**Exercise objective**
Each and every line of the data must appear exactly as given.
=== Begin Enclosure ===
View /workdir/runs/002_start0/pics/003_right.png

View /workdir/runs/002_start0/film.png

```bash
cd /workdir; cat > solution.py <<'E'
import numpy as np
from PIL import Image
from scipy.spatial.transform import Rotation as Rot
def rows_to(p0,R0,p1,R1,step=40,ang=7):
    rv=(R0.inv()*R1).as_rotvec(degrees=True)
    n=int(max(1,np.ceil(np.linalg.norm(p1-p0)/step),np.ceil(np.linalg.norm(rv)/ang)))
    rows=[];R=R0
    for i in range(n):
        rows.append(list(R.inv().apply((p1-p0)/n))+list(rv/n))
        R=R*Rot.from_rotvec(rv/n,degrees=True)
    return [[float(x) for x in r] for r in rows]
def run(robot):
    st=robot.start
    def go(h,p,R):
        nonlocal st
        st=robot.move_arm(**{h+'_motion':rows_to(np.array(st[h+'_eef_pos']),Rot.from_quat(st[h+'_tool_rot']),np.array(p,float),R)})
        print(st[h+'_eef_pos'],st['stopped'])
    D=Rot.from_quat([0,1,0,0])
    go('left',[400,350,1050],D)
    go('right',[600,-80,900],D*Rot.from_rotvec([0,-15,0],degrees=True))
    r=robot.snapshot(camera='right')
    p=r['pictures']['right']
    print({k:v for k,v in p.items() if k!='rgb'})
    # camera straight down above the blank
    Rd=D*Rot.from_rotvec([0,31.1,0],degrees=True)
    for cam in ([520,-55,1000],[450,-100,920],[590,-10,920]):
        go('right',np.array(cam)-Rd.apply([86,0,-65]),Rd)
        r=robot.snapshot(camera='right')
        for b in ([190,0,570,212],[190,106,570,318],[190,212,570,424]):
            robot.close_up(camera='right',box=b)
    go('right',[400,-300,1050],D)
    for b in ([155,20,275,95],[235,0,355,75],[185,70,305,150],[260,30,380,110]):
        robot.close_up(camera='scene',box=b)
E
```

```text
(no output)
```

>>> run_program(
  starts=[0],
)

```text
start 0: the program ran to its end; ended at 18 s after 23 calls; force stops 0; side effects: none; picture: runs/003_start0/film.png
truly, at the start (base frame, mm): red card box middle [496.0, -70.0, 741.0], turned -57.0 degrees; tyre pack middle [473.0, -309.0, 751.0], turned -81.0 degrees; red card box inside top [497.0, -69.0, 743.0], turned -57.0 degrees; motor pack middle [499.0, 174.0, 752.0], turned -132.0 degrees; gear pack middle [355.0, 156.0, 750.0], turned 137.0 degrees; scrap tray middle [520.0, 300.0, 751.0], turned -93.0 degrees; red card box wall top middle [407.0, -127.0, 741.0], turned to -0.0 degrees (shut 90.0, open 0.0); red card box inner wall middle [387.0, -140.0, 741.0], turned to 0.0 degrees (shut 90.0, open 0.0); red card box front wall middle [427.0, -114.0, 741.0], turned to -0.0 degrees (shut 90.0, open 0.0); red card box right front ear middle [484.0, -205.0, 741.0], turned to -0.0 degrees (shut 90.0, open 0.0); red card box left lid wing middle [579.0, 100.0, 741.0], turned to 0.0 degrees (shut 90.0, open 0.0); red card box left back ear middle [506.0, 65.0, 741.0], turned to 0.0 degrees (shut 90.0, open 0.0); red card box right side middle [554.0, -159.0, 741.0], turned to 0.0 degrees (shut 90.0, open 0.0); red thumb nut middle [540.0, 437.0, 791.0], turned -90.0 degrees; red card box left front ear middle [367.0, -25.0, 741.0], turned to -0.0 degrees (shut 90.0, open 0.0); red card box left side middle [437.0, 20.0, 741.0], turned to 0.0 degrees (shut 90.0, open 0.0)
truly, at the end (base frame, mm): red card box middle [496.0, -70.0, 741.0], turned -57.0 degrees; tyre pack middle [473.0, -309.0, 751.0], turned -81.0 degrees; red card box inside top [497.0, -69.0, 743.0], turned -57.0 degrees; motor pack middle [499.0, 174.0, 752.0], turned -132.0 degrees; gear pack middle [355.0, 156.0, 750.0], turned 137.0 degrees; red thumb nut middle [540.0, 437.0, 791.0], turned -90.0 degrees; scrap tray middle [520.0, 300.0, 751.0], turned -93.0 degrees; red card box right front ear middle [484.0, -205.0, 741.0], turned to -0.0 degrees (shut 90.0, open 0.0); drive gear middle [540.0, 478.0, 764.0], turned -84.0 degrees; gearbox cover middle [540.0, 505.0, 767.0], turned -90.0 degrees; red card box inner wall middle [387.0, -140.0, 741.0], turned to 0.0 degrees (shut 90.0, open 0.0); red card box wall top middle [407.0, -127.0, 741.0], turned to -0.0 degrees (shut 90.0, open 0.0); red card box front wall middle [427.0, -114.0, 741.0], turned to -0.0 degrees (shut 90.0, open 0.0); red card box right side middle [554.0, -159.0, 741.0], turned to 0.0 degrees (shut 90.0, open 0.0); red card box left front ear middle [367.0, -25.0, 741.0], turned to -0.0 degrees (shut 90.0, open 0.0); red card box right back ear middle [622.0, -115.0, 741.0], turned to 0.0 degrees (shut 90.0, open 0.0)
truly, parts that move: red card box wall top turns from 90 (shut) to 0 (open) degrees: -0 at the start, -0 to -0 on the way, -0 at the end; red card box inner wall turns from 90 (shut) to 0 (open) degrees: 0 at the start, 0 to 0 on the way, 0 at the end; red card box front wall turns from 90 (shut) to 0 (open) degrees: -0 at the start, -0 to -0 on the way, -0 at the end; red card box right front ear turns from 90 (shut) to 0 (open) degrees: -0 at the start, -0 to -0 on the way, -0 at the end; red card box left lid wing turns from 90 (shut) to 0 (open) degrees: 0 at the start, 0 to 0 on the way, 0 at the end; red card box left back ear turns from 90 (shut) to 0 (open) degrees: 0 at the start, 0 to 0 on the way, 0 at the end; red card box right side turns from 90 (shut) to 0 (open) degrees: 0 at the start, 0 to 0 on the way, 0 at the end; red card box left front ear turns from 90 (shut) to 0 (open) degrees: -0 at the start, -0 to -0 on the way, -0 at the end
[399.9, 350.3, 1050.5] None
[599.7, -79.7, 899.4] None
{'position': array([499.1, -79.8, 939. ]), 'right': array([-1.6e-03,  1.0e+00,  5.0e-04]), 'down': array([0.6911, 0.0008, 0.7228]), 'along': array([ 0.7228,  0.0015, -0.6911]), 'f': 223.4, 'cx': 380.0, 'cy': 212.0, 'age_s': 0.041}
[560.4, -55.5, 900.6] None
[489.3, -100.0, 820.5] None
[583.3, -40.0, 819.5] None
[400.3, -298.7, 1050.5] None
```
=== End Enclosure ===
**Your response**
View /workdir/runs/002_start0/pics/003_right.png

View /workdir/runs/002_start0/film.png

```bash
cd /workdir; cat > solution.py <<'E'
import numpy as np
from PIL import Image
from scipy.spatial.transform import Rotation as Rot
def rows_to(p0,R0,p1,R1,step=40,ang=7):
    rv=(R0.inv()*R1).as_rotvec(degrees=True)
    n=int(max(1,np.ceil(np.linalg.norm(p1-p0)/step),np.ceil(np.linalg.norm(rv)/ang)))
    rows=[];R=R0
    for i in range(n):
        rows.append(list(R.inv().apply((p1-p0)/n))+list(rv/n))
        R=R*Rot.from_rotvec(rv/n,degrees=True)
    return [[float(x) for x in r] for r in rows]
def run(robot):
    st=robot.start
    def go(h,p,R):
        nonlocal st
        st=robot.move_arm(**{h+'_motion':rows_to(np.array(st[h+'_eef_pos']),Rot.from_quat(st[h+'_tool_rot']),np.array(p,float),R)})
        print(st[h+'_eef_pos'],st['stopped'])
    D=Rot.from_quat([0,1,0,0])
    go('left',[400,350,1050],D)
    go('right',[600,-80,900],D*Rot.from_rotvec([0,-15,0],degrees=True))
    r=robot.snapshot(camera='right')
    p=r['pictures']['right']
    print({k:v for k,v in p.items() if k!='rgb'})
    # camera straight down above the blank
    Rd=D*Rot.from_rotvec([0,31.1,0],degrees=True)
    for cam in ([520,-55,1000],[450,-100,920],[590,-10,920]):
        go('right',np.array(cam)-Rd.apply([86,0,-65]),Rd)
        r=robot.snapshot(camera='right')
        for b in ([190,0,570,212],[190,106,570,318],[190,212,570,424]):
            robot.close_up(camera='right',box=b)
    go('right',[400,-300,1050],D)
    for b in ([155,20,275,95],[235,0,355,75],[185,70,305,150],[260,30,380,110]):
        robot.close_up(camera='scene',box=b)
E
```

```text
(no output)
```

>>> run_program(
  starts=[0],
)

```text
start 0: the program ran to its end; ended at 18 s after 23 calls; force stops 0; side effects: none; picture: runs/003_start0/film.png
truly, at the start (base frame, mm): red card box middle [496.0, -70.0, 741.0], turned -57.0 degrees; tyre pack middle [473.0, -309.0, 751.0], turned -81.0 degrees; red card box inside top [497.0, -69.0, 743.0], turned -57.0 degrees; motor pack middle [499.0, 174.0, 752.0], turned -132.0 degrees; gear pack middle [355.0, 156.0, 750.0], turned 137.0 degrees; scrap tray middle [520.0, 300.0, 751.0], turned -93.0 degrees; red card box wall top middle [407.0, -127.0, 741.0], turned to -0.0 degrees (shut 90.0, open 0.0); red card box inner wall middle [387.0, -140.0, 741.0], turned to 0.0 degrees (shut 90.0, open 0.0); red card box front wall middle [427.0, -114.0, 741.0], turned to -0.0 degrees (shut 90.0, open 0.0); red card box right front ear middle [484.0, -205.0, 741.0], turned to -0.0 degrees (shut 90.0, open 0.0); red card box left lid wing middle [579.0, 100.0, 741.0], turned to 0.0 degrees (shut 90.0, open 0.0); red card box left back ear middle [506.0, 65.0, 741.0], turned to 0.0 degrees (shut 90.0, open 0.0); red card box right side middle [554.0, -159.0, 741.0], turned to 0.0 degrees (shut 90.0, open 0.0); red thumb nut middle [540.0, 437.0, 791.0], turned -90.0 degrees; red card box left front ear middle [367.0, -25.0, 741.0], turned to -0.0 degrees (shut 90.0, open 0.0); red card box left side middle [437.0, 20.0, 741.0], turned to 0.0 degrees (shut 90.0, open 0.0)
truly, at the end (base frame, mm): red card box middle [496.0, -70.0, 741.0], turned -57.0 degrees; tyre pack middle [473.0, -309.0, 751.0], turned -81.0 degrees; red card box inside top [497.0, -69.0, 743.0], turned -57.0 degrees; motor pack middle [499.0, 174.0, 752.0], turned -132.0 degrees; gear pack middle [355.0, 156.0, 750.0], turned 137.0 degrees; red thumb nut middle [540.0, 437.0, 791.0], turned -90.0 degrees; scrap tray middle [520.0, 300.0, 751.0], turned -93.0 degrees; red card box right front ear middle [484.0, -205.0, 741.0], turned to -0.0 degrees (shut 90.0, open 0.0); drive gear middle [540.0, 478.0, 764.0], turned -84.0 degrees; gearbox cover middle [540.0, 505.0, 767.0], turned -90.0 degrees; red card box inner wall middle [387.0, -140.0, 741.0], turned to 0.0 degrees (shut 90.0, open 0.0); red card box wall top middle [407.0, -127.0, 741.0], turned to -0.0 degrees (shut 90.0, open 0.0); red card box front wall middle [427.0, -114.0, 741.0], turned to -0.0 degrees (shut 90.0, open 0.0); red card box right side middle [554.0, -159.0, 741.0], turned to 0.0 degrees (shut 90.0, open 0.0); red card box left front ear middle [367.0, -25.0, 741.0], turned to -0.0 degrees (shut 90.0, open 0.0); red card box right back ear middle [622.0, -115.0, 741.0], turned to 0.0 degrees (shut 90.0, open 0.0)
truly, parts that move: red card box wall top turns from 90 (shut) to 0 (open) degrees: -0 at the start, -0 to -0 on the way, -0 at the end; red card box inner wall turns from 90 (shut) to 0 (open) degrees: 0 at the start, 0 to 0 on the way, 0 at the end; red card box front wall turns from 90 (shut) to 0 (open) degrees: -0 at the start, -0 to -0 on the way, -0 at the end; red card box right front ear turns from 90 (shut) to 0 (open) degrees: -0 at the start, -0 to -0 on the way, -0 at the end; red card box left lid wing turns from 90 (shut) to 0 (open) degrees: 0 at the start, 0 to 0 on the way, 0 at the end; red card box left back ear turns from 90 (shut) to 0 (open) degrees: 0 at the start, 0 to 0 on the way, 0 at the end; red card box right side turns from 90 (shut) to 0 (open) degrees: 0 at the start, 0 to 0 on the way, 0 at the end; red card box left front ear turns from 90 (shut) to 0 (open) degrees: -0 at the start, -0 to -0 on the way, -0 at the end
[399.9, 350.3, 1050.5] None
[599.7, -79.7, 899.4] None
{'position': array([499.1, -79.8, 939. ]), 'right': array([-1.6e-03,  1.0e+00,  5.0e-04]), 'down': array([0.6911, 0.0008, 0.7228]), 'along': array([ 0.7228,  0.0015, -0.6911]), 'f': 223.4, 'cx': 380.0, 'cy': 212.0, 'age_s': 0.041}
[560.4, -55.5, 900.6] None
[489.3, -100.0, 820.5] None
[583.3, -40.0, 819.5] None
[400.3, -298.7, 1050.5] None
```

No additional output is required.